𝗟𝗮𝘁𝗲𝗻𝗰𝘆 𝗥𝗲𝗱𝘂𝗰𝘁𝗶𝗼𝗻 𝘄𝗶𝘁𝗵 𝗘𝗱𝗴𝗲 𝗖𝗼𝗺𝗽𝘂𝘁𝗶𝗻𝗴
A checkout button worked. But the delay cost the business a customer.
The system was stable. The API worked. The backend scaled.
Users still left. They left because the app was slow. In modern web apps, slow is broken.
Latency is the delay between a user action and a system response. A 100ms delay feels noticeable. Users expect instant responses.
One e-commerce platform saw this firsthand. They launched a new feature. Everything worked. But users far from the central server faced delays during checkout.
Cart abandonment went up. The problem was the distance between users and servers.
Edge computing fixes this. It processes data near the user instead of a central cloud.

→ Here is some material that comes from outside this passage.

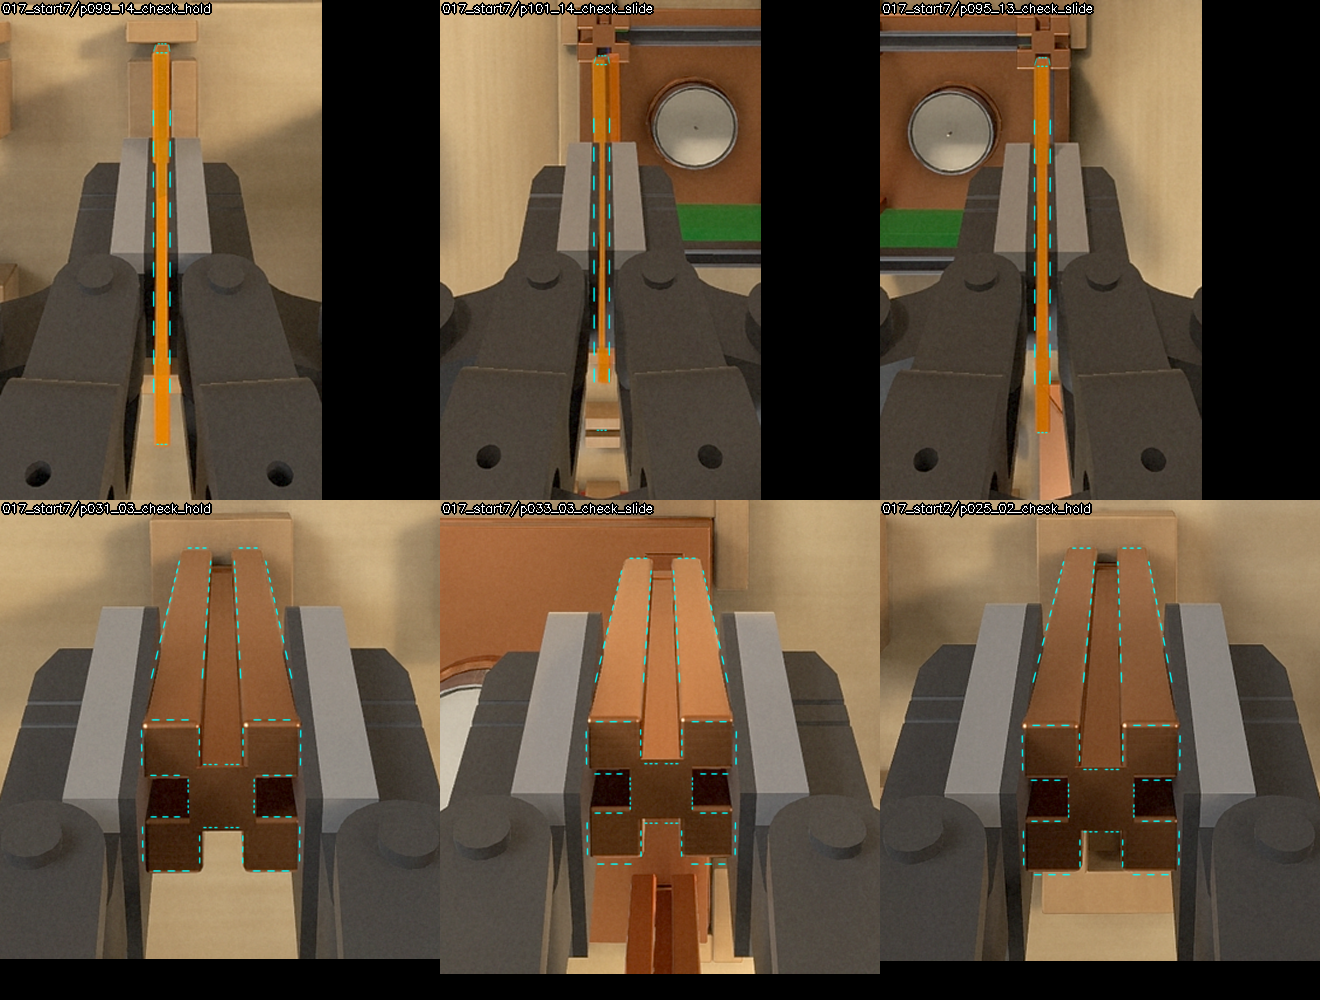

Standard flow: User to Cloud Server to Response
Edge flow: User to Edge Node to Response
Less distance means faster speed.
How to reduce latency with edge computing:
- Move logic to the edge: Perform authentication checks near the user.
- Intelligent caching: Store static assets at the edge to avoid trips to the origin server.
- Use CDNs: Distribute content across global locations for faster page loads.
- Compress data: Smaller JSON responses move faster.
The best systems use both:
- Edge for real-time processing.
- Cloud for heavy computation.
Precompute data at edge locations. Route requests to the nearest node.
Industries using this now:
- Autonomous vehicles
- E-commerce
- Online gaming
- Healthcare
- Streaming
A common mistake is sending every request to a central cloud server.
The rule is simple: The closer the computation is to the user, the faster the experience.
Latency is a user experience problem. Reducing it keeps users engaged.
What impacts latency most in your apps? Is it network distance, server performance, API design, or data size?